Content analysis of survey data
We conducted a content analysis of responses to the two open-ended questions addressing the pandemic obtained in the survey [27, 28]. We employed both qualitative and quantitative analysis to provide a richer interpretation of the data. The inductive or qualitative content analysis captures themes that emerge from the data, whereas the deductive or quantitative content analysis begins with predetermined codes informed by theory and the qualitative findings [29]. In line with an exploratory sequential approach [30, 31], responses were first qualitatively analyzed for emergent themes. Those findings then informed the coding approach for the quantitative content analysis.
Qualitative analysis
To answer RQ1, a thematic analysis was conducted by two authors using the widely validated, rigorous constant comparative method (CCM) [32, 33]. From this approach, data were constantly compared for emergent themes and further analyzed to provide rich descriptions and properties of those themes. Data were initially kept separate for each survey item; however, analyses revealed early on that participants’ responses to both survey items overlapped significantly.
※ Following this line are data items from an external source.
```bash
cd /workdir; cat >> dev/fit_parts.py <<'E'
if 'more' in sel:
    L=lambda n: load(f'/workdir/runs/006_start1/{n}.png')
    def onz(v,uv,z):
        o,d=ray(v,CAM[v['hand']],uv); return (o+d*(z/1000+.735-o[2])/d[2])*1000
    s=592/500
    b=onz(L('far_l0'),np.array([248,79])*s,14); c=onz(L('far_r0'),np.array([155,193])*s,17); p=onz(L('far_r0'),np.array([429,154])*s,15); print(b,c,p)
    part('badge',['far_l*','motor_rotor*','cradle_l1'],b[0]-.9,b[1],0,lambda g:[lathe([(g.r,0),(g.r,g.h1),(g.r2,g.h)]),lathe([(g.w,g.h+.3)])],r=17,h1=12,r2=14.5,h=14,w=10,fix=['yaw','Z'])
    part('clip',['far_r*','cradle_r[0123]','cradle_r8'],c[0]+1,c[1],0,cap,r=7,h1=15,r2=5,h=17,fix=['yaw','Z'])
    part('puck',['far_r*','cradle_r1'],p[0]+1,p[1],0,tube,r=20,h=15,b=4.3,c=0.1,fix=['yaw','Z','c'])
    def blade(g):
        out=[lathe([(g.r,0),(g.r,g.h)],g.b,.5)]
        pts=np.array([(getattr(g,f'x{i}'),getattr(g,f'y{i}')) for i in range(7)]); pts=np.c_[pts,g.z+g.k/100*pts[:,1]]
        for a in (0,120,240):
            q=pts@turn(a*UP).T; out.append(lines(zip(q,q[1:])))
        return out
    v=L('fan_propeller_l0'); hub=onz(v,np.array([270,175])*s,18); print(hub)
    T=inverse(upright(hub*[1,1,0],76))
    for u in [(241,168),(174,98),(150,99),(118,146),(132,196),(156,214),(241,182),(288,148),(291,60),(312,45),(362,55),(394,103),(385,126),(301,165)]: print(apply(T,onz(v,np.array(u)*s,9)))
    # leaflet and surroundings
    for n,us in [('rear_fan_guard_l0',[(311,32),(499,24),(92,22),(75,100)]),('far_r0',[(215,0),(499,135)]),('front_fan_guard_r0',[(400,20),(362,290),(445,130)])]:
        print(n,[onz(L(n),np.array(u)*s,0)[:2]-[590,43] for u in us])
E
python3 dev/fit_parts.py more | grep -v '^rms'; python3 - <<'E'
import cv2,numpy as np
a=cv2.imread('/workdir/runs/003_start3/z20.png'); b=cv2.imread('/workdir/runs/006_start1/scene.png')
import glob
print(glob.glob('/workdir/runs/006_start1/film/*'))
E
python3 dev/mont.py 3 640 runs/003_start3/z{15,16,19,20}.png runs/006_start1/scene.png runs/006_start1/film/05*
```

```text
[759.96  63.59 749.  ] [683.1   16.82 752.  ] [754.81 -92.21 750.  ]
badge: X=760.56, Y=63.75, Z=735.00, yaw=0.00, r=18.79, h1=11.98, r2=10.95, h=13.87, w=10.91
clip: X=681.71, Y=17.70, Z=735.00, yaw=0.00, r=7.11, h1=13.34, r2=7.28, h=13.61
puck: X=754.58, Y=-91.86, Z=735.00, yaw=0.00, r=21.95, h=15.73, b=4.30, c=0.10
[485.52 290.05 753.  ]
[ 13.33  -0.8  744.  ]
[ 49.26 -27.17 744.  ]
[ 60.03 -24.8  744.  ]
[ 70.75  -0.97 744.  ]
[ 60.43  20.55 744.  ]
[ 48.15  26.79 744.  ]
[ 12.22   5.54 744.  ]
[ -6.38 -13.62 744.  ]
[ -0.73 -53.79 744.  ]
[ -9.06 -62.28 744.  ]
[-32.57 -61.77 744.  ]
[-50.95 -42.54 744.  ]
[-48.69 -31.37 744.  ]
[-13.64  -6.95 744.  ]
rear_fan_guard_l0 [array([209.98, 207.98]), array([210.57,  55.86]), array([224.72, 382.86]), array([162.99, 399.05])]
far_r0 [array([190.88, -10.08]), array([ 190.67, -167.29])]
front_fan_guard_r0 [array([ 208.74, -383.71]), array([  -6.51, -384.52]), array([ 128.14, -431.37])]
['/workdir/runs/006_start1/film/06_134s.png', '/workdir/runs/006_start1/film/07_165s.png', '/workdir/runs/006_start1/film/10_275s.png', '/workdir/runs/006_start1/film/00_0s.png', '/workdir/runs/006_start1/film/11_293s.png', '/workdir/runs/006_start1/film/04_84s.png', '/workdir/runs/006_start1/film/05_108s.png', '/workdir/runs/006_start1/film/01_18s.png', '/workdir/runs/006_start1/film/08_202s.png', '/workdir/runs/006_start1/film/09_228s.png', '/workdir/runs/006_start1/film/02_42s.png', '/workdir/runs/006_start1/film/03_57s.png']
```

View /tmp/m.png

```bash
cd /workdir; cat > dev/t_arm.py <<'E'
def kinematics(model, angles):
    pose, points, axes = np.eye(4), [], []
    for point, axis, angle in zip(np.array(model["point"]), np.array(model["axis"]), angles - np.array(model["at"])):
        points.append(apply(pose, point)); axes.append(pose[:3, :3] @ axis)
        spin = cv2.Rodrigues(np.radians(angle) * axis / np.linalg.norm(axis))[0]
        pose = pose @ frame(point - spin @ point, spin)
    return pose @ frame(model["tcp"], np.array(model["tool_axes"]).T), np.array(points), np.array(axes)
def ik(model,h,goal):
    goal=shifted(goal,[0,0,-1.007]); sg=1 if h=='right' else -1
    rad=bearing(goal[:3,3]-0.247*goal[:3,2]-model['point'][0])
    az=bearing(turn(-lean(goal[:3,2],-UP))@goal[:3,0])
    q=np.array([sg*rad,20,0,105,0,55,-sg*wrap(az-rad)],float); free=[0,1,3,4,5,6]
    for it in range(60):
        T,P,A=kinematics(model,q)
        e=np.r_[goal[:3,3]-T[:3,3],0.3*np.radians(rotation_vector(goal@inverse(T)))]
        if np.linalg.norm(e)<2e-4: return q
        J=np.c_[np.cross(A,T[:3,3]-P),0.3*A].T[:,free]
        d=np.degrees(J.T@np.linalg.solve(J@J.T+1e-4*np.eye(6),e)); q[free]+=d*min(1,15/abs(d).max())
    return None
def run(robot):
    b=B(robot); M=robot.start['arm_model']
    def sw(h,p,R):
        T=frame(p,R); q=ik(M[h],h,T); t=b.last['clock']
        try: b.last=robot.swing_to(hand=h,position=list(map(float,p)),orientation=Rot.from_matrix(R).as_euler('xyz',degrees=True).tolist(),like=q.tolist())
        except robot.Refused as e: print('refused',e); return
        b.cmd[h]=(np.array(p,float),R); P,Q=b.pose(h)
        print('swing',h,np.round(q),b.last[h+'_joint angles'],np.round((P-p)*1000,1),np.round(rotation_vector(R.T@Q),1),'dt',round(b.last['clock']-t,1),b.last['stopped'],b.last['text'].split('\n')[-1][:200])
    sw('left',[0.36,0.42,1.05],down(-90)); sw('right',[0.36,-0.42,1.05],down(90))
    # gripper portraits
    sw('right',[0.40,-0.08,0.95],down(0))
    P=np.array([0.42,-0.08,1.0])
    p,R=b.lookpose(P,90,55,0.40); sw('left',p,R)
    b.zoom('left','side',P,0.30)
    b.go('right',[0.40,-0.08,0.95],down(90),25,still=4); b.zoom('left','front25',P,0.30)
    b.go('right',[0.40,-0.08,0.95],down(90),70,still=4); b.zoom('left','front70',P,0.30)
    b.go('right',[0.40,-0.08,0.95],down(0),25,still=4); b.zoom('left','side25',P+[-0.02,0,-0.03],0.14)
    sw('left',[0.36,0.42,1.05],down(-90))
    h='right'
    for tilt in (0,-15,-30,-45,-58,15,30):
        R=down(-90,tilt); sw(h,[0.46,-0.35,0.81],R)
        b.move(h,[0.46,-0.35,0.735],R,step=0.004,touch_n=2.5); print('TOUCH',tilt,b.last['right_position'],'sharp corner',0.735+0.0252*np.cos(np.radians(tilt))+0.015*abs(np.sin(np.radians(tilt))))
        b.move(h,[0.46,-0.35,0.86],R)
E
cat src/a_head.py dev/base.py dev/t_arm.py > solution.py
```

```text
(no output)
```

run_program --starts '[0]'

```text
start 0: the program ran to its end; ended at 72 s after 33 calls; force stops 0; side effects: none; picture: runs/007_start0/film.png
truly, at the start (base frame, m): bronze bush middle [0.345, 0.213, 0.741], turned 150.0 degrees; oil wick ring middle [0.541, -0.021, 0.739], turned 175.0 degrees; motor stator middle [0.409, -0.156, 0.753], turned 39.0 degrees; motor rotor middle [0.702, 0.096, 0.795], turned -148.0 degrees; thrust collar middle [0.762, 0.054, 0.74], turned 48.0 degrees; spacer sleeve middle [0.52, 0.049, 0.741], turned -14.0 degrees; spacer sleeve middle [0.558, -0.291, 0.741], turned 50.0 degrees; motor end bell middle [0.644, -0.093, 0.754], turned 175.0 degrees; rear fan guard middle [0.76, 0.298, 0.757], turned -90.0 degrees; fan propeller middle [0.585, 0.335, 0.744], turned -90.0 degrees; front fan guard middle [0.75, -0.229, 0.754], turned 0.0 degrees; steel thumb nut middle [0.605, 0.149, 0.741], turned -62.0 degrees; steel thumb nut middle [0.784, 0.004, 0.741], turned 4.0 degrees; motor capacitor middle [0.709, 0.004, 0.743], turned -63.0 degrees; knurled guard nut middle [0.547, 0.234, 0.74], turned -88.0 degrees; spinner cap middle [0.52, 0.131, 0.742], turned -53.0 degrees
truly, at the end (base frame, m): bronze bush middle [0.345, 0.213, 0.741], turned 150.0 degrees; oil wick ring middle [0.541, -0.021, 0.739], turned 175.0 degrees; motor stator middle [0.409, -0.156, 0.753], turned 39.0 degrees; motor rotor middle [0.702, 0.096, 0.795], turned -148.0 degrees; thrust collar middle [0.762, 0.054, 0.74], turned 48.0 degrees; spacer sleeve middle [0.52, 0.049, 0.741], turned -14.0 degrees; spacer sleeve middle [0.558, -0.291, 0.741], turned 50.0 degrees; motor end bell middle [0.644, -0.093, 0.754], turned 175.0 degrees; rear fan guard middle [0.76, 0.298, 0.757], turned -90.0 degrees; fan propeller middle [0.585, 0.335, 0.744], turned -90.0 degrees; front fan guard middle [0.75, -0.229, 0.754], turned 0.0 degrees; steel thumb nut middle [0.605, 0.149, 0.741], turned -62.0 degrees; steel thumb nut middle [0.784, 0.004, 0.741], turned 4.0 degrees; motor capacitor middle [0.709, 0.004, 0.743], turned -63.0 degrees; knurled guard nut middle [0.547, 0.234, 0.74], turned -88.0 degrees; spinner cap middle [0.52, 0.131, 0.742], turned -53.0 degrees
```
As such, data analysis was collapsed to explore changes in caregivers’ experiences due to the pandemic. Analytical steps for CCM included (a) immersing oneself in the data by constantly reading and comparing participants’ responses, (b) identifying concepts and assigning codes to text in responses, (c) grouping categories of emergent themes, and (d) collapsing categories based on shared characteristics or thematic properties. Once a codebook was developed by the first author (C.F.), another author (A.K.) conducted an analysis of the full data set using the codebook to validate the themes and further ensure rigor [34]. Both coders also independently analyzed the data for severity in response to more fully appreciate that participants’ experiences ranged in severity. This included searching for words indicating severity (e.g., heartbreaking, regret, panic, anxiety, and devastating) to identify which themes used such language as well as the frequency of responses within those themes that included this language.
Quantitative analysis
To further understand caregivers’ experiences of uncertainty, the quantitative analysis (RQ2–3) was informed by UMT theoretical constructs. Specifically, we drew upon several typologies from the literature on UMT to develop the units of coding/codebook for the current study (see Fig. 1). The categories for sources of uncertainty during COVID-19 were derived from work by Brashers et al. [15, 17, 19]. The uncertainty management strategies category was developed using typologies from previous work [18, 26], including both information-seeking and avoidance strategies. Sources of medical uncertainty were drawn from UMT-related work by Dean and Street [35] that examined uncertainty in clinical encounters. Finally, the authors developed an “other sources of uncertainty related to COVID-19” category to code comments regarding uncertainty about the duration of the COVID-19 pandemic and caregiver/parent susceptibility to COVID-19.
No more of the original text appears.